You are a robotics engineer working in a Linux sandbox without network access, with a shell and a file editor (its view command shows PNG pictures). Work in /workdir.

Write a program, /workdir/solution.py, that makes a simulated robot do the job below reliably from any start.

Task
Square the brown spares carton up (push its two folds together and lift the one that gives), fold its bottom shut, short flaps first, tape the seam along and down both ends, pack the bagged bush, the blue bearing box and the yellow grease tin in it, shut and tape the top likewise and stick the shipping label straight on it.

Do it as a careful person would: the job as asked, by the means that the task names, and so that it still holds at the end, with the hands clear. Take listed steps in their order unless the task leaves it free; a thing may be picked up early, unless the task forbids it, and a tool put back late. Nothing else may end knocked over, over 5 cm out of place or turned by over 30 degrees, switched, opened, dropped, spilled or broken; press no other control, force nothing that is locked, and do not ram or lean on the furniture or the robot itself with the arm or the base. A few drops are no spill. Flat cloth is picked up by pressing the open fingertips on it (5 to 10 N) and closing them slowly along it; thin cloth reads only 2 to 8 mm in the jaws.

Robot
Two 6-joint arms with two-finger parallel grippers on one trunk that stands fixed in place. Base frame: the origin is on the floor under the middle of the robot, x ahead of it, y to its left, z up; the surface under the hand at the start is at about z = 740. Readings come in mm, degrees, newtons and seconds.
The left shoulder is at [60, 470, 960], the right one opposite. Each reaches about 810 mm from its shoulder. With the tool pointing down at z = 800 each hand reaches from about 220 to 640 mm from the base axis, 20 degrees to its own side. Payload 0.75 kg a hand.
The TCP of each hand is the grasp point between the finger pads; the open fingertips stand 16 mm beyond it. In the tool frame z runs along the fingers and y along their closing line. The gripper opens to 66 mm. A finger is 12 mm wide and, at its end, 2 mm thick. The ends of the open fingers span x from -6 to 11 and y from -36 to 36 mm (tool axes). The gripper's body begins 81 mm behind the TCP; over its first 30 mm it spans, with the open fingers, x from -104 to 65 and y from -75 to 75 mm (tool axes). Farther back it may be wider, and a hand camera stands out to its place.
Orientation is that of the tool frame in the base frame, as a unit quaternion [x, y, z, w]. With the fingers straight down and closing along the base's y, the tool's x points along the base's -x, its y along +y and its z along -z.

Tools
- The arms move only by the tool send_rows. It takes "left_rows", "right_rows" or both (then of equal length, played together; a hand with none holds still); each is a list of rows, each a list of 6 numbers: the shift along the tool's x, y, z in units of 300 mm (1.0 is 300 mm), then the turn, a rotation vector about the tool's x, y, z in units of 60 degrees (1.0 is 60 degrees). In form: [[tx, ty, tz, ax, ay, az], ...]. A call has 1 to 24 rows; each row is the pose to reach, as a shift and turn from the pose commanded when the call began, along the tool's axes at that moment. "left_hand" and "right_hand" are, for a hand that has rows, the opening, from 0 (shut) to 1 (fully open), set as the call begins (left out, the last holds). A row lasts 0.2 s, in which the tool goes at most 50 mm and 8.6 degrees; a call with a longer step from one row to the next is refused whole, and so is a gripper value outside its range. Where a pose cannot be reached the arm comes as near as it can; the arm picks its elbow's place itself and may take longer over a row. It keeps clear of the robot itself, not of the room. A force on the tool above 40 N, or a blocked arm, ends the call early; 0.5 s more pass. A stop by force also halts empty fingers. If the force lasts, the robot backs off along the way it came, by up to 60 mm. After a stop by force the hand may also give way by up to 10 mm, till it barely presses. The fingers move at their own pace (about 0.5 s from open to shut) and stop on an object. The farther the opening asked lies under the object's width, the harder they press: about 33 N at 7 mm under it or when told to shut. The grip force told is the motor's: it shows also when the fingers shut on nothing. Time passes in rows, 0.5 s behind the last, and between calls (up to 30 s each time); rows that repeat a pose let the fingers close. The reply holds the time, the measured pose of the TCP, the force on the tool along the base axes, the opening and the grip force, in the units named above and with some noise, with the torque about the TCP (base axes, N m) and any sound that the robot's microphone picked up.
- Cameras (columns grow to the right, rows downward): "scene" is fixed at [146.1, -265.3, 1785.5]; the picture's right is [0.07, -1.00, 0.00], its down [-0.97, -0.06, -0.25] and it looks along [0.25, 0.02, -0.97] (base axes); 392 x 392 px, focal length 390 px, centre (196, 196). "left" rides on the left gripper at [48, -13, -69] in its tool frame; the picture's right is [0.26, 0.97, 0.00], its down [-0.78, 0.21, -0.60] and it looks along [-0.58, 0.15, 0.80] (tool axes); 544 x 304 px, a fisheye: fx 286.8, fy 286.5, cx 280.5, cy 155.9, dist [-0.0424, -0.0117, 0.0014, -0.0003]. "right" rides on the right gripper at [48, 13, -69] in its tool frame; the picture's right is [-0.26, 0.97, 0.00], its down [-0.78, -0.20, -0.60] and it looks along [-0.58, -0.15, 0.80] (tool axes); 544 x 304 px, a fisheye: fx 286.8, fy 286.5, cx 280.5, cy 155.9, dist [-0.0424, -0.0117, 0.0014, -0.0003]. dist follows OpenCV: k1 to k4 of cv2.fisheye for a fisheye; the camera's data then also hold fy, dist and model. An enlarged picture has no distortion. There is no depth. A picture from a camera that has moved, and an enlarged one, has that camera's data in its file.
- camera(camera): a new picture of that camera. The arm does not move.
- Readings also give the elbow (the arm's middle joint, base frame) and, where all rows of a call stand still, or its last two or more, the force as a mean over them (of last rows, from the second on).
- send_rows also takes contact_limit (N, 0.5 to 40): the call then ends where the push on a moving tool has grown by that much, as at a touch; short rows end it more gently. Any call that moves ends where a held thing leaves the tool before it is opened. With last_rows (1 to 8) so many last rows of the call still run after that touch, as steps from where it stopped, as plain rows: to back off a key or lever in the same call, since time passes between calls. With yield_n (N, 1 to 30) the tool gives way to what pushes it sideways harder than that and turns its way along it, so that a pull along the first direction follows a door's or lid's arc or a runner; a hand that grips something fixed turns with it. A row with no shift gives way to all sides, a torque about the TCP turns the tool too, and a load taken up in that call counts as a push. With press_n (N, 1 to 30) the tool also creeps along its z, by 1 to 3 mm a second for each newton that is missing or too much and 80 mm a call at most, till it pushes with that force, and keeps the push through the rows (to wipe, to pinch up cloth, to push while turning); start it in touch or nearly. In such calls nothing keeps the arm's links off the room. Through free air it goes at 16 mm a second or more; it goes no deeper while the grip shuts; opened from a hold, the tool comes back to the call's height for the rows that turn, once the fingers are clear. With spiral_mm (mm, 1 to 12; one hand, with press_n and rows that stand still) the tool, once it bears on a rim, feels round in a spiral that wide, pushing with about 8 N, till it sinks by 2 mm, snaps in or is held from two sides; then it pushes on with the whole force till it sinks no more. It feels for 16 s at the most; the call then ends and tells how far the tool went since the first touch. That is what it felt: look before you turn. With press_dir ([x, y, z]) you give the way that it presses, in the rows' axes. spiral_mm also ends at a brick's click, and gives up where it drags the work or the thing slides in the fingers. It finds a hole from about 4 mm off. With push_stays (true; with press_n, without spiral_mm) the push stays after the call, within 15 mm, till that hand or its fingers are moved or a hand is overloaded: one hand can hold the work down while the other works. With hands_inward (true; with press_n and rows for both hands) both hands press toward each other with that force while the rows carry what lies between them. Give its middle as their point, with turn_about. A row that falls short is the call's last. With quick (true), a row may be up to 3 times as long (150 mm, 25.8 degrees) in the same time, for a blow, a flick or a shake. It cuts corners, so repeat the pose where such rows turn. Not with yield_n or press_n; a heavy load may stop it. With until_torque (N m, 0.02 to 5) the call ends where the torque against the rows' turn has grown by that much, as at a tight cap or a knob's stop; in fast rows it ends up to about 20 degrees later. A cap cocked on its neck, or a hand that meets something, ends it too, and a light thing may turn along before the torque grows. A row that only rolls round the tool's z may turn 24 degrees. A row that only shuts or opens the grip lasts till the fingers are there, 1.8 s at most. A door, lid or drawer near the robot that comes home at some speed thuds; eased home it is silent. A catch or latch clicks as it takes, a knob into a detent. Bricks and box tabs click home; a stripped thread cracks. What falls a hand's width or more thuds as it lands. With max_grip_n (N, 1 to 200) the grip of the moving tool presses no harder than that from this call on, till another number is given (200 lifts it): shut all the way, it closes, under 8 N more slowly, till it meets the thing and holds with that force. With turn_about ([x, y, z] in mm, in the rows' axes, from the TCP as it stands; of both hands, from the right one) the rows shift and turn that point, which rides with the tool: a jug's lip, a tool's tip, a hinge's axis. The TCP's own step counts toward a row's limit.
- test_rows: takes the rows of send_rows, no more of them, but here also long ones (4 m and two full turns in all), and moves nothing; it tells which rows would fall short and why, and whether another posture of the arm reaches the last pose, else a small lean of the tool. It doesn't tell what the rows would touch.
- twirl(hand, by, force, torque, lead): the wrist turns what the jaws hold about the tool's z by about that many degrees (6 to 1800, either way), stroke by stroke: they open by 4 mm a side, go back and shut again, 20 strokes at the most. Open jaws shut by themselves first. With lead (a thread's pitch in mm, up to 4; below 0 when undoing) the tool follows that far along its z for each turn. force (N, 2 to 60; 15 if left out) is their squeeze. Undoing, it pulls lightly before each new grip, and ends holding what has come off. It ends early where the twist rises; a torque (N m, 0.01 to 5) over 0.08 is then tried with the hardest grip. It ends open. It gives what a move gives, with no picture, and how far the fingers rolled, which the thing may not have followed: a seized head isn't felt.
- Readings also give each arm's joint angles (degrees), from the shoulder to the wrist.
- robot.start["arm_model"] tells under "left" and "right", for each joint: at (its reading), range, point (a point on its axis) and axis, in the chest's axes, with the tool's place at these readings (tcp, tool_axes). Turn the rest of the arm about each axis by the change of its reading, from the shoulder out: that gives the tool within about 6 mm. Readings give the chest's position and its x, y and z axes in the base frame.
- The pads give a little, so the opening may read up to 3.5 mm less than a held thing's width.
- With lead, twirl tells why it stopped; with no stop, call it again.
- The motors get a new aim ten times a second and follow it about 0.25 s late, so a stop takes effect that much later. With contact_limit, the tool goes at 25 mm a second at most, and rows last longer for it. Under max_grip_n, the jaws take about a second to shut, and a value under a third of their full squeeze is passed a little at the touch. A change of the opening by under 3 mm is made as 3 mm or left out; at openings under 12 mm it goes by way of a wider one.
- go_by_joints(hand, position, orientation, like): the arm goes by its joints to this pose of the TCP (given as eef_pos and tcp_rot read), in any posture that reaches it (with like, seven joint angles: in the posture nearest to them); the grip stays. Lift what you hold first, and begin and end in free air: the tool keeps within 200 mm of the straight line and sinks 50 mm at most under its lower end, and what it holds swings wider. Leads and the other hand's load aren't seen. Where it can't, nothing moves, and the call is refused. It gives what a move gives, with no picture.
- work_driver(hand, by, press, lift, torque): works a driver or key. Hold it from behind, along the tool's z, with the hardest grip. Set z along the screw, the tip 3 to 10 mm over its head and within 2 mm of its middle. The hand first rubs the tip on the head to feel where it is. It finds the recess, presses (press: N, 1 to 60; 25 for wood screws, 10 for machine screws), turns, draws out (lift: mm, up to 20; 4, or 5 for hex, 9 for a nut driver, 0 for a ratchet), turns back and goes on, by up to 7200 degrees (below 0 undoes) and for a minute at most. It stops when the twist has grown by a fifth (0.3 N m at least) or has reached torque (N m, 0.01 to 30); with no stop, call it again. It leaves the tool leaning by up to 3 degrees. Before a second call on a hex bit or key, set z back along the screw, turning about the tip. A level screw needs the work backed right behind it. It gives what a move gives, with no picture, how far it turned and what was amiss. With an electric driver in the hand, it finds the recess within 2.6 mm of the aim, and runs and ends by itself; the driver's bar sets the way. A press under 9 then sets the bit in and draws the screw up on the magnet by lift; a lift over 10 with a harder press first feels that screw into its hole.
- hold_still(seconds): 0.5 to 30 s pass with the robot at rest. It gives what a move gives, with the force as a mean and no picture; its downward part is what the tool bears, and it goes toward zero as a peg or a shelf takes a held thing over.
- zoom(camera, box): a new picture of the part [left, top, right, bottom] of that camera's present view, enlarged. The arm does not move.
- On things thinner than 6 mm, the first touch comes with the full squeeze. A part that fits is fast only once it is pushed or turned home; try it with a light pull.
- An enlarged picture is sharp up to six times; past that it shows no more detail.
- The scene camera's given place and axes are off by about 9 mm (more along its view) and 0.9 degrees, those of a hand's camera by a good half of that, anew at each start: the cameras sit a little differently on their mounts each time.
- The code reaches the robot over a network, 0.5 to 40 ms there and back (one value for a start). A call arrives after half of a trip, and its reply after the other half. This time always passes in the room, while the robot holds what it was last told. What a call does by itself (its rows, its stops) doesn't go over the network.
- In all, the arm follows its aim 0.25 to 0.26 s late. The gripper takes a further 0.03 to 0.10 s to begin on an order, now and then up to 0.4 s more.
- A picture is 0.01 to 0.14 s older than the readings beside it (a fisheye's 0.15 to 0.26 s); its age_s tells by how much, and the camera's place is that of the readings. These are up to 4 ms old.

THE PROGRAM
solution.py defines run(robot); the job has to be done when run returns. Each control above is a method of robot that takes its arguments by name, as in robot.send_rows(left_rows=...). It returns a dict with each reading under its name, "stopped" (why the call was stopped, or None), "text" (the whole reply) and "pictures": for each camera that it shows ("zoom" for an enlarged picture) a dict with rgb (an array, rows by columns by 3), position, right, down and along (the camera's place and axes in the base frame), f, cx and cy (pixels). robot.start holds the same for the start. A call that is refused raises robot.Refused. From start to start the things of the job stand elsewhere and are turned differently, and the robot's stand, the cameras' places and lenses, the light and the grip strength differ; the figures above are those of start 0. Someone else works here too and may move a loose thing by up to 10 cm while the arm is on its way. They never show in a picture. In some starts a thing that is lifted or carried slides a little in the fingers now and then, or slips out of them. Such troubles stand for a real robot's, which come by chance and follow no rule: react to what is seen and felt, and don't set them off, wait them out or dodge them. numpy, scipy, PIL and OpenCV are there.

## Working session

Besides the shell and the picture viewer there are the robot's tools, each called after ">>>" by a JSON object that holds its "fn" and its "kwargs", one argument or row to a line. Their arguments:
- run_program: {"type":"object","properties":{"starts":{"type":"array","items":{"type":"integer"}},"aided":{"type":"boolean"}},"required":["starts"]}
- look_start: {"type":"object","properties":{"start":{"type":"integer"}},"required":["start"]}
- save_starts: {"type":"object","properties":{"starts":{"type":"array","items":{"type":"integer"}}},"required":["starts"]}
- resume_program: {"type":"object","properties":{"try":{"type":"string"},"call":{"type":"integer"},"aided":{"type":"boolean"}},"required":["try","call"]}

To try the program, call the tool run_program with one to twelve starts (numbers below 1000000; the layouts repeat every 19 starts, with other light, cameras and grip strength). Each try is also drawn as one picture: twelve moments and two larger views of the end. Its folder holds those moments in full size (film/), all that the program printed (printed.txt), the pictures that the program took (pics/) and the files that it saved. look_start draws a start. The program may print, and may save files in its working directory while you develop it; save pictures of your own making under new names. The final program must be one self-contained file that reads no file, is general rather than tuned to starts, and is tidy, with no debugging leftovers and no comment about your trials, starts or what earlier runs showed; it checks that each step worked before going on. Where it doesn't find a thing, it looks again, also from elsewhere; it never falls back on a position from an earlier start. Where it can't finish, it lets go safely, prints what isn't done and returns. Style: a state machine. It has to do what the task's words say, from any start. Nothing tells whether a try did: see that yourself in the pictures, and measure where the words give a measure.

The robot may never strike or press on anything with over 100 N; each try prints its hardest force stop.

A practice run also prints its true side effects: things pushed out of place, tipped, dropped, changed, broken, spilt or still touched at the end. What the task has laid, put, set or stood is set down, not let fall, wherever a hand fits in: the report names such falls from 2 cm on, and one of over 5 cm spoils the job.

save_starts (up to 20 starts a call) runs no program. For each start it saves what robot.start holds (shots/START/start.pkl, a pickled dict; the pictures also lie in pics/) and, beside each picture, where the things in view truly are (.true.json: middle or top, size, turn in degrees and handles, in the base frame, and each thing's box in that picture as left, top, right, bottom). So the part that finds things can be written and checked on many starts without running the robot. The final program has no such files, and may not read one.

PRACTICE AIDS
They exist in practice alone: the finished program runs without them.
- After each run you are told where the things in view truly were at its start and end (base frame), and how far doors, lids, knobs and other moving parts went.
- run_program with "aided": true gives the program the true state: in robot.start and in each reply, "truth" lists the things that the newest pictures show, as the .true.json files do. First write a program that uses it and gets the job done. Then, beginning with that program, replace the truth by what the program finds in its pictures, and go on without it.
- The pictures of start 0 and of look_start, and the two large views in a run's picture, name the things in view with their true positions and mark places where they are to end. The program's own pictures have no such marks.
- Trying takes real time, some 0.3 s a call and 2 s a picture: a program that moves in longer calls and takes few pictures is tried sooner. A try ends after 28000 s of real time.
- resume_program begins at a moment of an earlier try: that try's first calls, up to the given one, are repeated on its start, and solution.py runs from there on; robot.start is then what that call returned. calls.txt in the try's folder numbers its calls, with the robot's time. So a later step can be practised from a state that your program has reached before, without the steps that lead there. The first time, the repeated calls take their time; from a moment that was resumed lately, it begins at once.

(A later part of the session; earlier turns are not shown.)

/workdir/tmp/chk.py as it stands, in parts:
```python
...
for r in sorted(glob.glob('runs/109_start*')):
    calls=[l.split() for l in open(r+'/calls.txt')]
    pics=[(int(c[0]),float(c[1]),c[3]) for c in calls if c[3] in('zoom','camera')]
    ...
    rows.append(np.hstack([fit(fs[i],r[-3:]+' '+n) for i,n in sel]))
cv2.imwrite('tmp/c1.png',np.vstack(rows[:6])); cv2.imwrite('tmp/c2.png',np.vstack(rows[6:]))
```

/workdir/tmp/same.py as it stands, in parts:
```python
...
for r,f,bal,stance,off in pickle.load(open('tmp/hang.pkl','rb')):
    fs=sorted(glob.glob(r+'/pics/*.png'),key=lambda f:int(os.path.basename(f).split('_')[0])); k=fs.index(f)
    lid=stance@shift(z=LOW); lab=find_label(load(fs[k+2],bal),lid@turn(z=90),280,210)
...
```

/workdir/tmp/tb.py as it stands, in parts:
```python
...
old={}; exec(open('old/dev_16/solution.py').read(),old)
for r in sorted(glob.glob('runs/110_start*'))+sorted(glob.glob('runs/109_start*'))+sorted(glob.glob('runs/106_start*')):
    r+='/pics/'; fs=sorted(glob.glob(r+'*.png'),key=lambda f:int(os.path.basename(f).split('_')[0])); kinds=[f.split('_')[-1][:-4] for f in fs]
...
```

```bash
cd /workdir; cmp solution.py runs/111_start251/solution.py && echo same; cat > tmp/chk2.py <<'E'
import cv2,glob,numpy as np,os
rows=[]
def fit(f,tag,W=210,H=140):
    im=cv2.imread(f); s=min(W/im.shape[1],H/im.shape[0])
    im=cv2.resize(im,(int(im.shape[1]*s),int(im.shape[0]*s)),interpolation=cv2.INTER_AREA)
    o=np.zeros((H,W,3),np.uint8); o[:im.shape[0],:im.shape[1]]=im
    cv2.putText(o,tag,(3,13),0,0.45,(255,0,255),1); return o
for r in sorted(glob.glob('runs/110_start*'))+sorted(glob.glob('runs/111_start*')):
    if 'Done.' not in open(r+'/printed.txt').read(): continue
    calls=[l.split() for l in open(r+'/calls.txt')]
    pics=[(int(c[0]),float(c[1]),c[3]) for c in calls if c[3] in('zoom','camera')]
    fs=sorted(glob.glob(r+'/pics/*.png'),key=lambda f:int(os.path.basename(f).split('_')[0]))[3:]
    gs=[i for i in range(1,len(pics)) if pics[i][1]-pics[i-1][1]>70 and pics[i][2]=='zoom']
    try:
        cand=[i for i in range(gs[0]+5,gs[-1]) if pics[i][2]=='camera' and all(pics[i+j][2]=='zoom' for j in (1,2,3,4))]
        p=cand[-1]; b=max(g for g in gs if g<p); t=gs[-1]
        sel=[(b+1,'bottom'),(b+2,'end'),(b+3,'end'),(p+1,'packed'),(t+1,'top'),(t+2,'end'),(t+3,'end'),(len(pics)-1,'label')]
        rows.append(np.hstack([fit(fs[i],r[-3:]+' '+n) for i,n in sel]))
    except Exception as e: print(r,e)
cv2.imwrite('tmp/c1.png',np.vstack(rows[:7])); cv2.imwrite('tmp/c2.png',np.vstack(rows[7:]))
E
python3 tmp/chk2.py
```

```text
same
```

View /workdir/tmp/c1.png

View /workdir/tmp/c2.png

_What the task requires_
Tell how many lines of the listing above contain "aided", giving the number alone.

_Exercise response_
3